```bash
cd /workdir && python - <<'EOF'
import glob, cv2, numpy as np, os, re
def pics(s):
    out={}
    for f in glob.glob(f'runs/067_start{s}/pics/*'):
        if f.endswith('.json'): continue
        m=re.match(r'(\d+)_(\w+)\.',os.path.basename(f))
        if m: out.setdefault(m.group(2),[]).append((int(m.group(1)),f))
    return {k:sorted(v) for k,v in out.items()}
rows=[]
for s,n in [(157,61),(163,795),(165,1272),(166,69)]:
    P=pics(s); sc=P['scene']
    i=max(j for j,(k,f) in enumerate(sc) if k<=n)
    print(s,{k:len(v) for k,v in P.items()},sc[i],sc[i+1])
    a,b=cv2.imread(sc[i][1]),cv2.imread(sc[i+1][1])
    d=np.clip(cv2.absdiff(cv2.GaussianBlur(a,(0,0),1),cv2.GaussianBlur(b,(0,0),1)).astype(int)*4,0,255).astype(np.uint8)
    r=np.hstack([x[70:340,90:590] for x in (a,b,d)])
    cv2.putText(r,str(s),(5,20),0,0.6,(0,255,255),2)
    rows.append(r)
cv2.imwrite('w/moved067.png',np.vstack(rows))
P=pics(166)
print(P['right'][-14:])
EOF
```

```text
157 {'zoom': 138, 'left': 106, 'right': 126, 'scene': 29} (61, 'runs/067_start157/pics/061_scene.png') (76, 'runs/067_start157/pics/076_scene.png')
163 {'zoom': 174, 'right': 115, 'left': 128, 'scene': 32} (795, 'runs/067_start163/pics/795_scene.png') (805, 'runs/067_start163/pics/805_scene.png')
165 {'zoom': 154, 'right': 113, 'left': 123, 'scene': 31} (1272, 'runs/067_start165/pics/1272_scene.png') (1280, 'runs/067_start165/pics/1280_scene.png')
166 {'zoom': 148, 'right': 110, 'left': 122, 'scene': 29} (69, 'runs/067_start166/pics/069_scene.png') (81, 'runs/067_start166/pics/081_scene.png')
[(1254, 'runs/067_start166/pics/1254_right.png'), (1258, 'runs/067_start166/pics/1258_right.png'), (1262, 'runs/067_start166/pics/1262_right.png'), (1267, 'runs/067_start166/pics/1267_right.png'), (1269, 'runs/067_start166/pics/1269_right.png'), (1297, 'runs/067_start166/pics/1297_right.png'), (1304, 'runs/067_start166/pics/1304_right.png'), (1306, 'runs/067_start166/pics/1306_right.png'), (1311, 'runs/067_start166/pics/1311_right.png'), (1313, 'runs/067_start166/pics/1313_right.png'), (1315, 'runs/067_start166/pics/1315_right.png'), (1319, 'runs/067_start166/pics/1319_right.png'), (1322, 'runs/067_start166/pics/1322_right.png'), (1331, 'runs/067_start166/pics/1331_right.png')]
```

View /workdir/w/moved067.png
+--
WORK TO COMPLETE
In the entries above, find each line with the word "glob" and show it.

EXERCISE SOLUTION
import glob, cv2, numpy as np, os, re
    for f in glob.glob(f'runs/067_start{s}/pics/*'):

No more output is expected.